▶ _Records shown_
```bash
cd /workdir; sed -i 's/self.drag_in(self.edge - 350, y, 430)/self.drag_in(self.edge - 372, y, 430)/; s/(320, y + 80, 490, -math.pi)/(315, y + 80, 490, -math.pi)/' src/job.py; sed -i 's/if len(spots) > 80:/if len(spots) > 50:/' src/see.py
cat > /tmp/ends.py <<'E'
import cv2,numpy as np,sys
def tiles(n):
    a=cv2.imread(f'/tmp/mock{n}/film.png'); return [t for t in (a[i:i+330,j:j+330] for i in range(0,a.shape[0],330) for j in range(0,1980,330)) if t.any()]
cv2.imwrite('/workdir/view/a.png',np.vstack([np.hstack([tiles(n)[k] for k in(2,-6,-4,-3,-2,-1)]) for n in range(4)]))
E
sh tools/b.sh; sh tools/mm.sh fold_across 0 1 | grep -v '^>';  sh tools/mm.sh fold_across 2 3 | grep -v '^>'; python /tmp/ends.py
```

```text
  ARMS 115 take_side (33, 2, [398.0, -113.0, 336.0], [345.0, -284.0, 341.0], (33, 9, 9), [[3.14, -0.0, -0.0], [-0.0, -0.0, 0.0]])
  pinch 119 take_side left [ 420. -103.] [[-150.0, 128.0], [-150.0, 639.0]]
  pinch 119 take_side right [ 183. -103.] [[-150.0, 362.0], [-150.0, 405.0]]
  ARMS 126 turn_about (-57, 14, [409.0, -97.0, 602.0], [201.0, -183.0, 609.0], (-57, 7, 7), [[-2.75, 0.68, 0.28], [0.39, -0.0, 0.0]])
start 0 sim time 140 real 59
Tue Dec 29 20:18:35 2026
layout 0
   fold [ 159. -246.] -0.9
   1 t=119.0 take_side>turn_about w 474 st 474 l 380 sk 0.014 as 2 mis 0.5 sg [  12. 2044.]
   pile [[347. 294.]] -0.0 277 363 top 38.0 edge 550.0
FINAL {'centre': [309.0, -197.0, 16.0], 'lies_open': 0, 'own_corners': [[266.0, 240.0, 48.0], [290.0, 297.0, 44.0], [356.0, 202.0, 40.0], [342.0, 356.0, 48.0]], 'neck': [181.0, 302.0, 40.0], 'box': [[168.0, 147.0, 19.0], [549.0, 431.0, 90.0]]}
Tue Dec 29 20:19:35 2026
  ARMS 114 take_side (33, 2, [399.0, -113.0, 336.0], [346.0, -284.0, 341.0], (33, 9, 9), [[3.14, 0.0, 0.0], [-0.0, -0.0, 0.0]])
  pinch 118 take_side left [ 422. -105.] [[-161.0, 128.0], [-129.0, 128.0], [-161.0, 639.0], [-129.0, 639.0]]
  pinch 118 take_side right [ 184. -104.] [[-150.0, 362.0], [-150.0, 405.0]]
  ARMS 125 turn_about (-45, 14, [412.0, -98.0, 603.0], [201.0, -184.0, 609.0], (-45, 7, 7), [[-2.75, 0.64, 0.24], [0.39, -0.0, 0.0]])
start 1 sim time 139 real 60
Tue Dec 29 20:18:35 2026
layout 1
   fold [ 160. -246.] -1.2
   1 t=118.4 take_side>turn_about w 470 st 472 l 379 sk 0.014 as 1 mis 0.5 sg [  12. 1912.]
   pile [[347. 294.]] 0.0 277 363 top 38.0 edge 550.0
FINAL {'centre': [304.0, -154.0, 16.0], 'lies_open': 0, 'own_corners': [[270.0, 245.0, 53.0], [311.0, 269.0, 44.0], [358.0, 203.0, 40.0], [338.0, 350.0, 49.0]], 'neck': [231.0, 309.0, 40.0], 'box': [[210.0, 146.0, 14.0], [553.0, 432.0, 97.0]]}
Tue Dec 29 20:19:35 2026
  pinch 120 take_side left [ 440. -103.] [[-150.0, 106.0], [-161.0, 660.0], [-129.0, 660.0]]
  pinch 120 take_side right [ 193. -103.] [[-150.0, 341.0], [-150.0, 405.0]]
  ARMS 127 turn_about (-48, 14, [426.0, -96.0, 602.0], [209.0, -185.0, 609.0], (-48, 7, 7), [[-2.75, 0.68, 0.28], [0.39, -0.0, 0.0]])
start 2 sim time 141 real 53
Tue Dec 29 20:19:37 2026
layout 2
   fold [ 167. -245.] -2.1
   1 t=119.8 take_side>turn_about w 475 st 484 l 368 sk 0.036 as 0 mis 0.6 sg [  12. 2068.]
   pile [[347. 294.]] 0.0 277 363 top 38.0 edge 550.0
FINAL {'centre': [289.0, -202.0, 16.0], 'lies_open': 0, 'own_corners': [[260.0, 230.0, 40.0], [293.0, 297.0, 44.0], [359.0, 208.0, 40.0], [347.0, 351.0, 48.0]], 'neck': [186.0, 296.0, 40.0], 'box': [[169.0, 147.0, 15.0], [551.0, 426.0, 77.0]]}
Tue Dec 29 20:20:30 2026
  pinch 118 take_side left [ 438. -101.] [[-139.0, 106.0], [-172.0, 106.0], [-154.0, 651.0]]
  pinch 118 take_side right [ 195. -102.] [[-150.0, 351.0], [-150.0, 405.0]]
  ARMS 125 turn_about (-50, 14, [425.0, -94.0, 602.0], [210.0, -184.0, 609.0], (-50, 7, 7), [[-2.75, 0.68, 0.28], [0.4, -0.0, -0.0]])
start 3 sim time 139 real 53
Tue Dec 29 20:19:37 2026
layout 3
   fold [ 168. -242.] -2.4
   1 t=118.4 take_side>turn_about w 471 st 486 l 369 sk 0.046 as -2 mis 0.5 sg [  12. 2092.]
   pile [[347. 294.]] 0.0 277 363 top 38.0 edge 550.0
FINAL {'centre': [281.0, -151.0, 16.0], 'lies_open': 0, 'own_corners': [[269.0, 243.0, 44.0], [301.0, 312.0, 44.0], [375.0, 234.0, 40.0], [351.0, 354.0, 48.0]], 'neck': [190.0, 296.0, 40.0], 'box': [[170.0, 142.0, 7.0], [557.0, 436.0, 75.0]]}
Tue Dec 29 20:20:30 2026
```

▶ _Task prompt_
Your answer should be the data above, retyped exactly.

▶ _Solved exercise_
```bash
cd /workdir; sed -i 's/self.drag_in(self.edge - 350, y, 430)/self.drag_in(self.edge - 372, y, 430)/; s/(320, y + 80, 490, -math.pi)/(315, y + 80, 490, -math.pi)/' src/job.py; sed -i 's/if len(spots) > 80:/if len(spots) > 50:/' src/see.py
cat > /tmp/ends.py <<'E'
import cv2,numpy as np,sys
def tiles(n):
    a=cv2.imread(f'/tmp/mock{n}/film.png'); return [t for t in (a[i:i+330,j:j+330] for i in range(0,a.shape[0],330) for j in range(0,1980,330)) if t.any()]
cv2.imwrite('/workdir/view/a.png',np.vstack([np.hstack([tiles(n)[k] for k in(2,-6,-4,-3,-2,-1)]) for n in range(4)]))
E
sh tools/b.sh; sh tools/mm.sh fold_across 0 1 | grep -v '^>';  sh tools/mm.sh fold_across 2 3 | grep -v '^>'; python /tmp/ends.py
```

```text
  ARMS 115 take_side (33, 2, [398.0, -113.0, 336.0], [345.0, -284.0, 341.0], (33, 9, 9), [[3.14, -0.0, -0.0], [-0.0, -0.0, 0.0]])
  pinch 119 take_side left [ 420. -103.] [[-150.0, 128.0], [-150.0, 639.0]]
  pinch 119 take_side right [ 183. -103.] [[-150.0, 362.0], [-150.0, 405.0]]
  ARMS 126 turn_about (-57, 14, [409.0, -97.0, 602.0], [201.0, -183.0, 609.0], (-57, 7, 7), [[-2.75, 0.68, 0.28], [0.39, -0.0, 0.0]])
start 0 sim time 140 real 59
Tue Dec 29 20:18:35 2026
layout 0
   fold [ 159. -246.] -0.9
   1 t=119.0 take_side>turn_about w 474 st 474 l 380 sk 0.014 as 2 mis 0.5 sg [  12. 2044.]
   pile [[347. 294.]] -0.0 277 363 top 38.0 edge 550.0
FINAL {'centre': [309.0, -197.0, 16.0], 'lies_open': 0, 'own_corners': [[266.0, 240.0, 48.0], [290.0, 297.0, 44.0], [356.0, 202.0, 40.0], [342.0, 356.0, 48.0]], 'neck': [181.0, 302.0, 40.0], 'box': [[168.0, 147.0, 19.0], [549.0, 431.0, 90.0]]}
Tue Dec 29 20:19:35 2026
  ARMS 114 take_side (33, 2, [399.0, -113.0, 336.0], [346.0, -284.0, 341.0], (33, 9, 9), [[3.14, 0.0, 0.0], [-0.0, -0.0, 0.0]])
  pinch 118 take_side left [ 422. -105.] [[-161.0, 128.0], [-129.0, 128.0], [-161.0, 639.0], [-129.0, 639.0]]
  pinch 118 take_side right [ 184. -104.] [[-150.0, 362.0], [-150.0, 405.0]]
  ARMS 125 turn_about (-45, 14, [412.0, -98.0, 603.0], [201.0, -184.0, 609.0], (-45, 7, 7), [[-2.75, 0.64, 0.24], [0.39, -0.0, 0.0]])
start 1 sim time 139 real 60
Tue Dec 29 20:18:35 2026
layout 1
   fold [ 160. -246.] -1.2
   1 t=118.4 take_side>turn_about w 470 st 472 l 379 sk 0.014 as 1 mis 0.5 sg [  12. 1912.]
   pile [[347. 294.]] 0.0 277 363 top 38.0 edge 550.0
FINAL {'centre': [304.0, -154.0, 16.0], 'lies_open': 0, 'own_corners': [[270.0, 245.0, 53.0], [311.0, 269.0, 44.0], [358.0, 203.0, 40.0], [338.0, 350.0, 49.0]], 'neck': [231.0, 309.0, 40.0], 'box': [[210.0, 146.0, 14.0], [553.0, 432.0, 97.0]]}
Tue Dec 29 20:19:35 2026
  pinch 120 take_side left [ 440. -103.] [[-150.0, 106.0], [-161.0, 660.0], [-129.0, 660.0]]
  pinch 120 take_side right [ 193. -103.] [[-150.0, 341.0], [-150.0, 405.0]]
  ARMS 127 turn_about (-48, 14, [426.0, -96.0, 602.0], [209.0, -185.0, 609.0], (-48, 7, 7), [[-2.75, 0.68, 0.28], [0.39, -0.0, 0.0]])
start 2 sim time 141 real 53
Tue Dec 29 20:19:37 2026
layout 2
   fold [ 167. -245.] -2.1
   1 t=119.8 take_side>turn_about w 475 st 484 l 368 sk 0.036 as 0 mis 0.6 sg [  12. 2068.]
   pile [[347. 294.]] 0.0 277 363 top 38.0 edge 550.0
FINAL {'centre': [289.0, -202.0, 16.0], 'lies_open': 0, 'own_corners': [[260.0, 230.0, 40.0], [293.0, 297.0, 44.0], [359.0, 208.0, 40.0], [347.0, 351.0, 48.0]], 'neck': [186.0, 296.0, 40.0], 'box': [[169.0, 147.0, 15.0], [551.0, 426.0, 77.0]]}
Tue Dec 29 20:20:30 2026
  pinch 118 take_side left [ 438. -101.] [[-139.0, 106.0], [-172.0, 106.0], [-154.0, 651.0]]
  pinch 118 take_side right [ 195. -102.] [[-150.0, 351.0], [-150.0, 405.0]]
  ARMS 125 turn_about (-50, 14, [425.0, -94.0, 602.0], [210.0, -184.0, 609.0], (-50, 7, 7), [[-2.75, 0.68, 0.28], [0.4, -0.0, -0.0]])
start 3 sim time 139 real 53
Tue Dec 29 20:19:37 2026
layout 3
   fold [ 168. -242.] -2.4
   1 t=118.4 take_side>turn_about w 471 st 486 l 369 sk 0.046 as -2 mis 0.5 sg [  12. 2092.]
   pile [[347. 294.]] 0.0 277 363 top 38.0 edge 550.0
FINAL {'centre': [281.0, -151.0, 16.0], 'lies_open': 0, 'own_corners': [[269.0, 243.0, 44.0], [301.0, 312.0, 44.0], [375.0, 234.0, 40.0], [351.0, 354.0, 48.0]], 'neck': [190.0, 296.0, 40.0], 'box': [[170.0, 142.0, 7.0], [557.0, 436.0, 75.0]]}
Tue Dec 29 20:20:30 2026
```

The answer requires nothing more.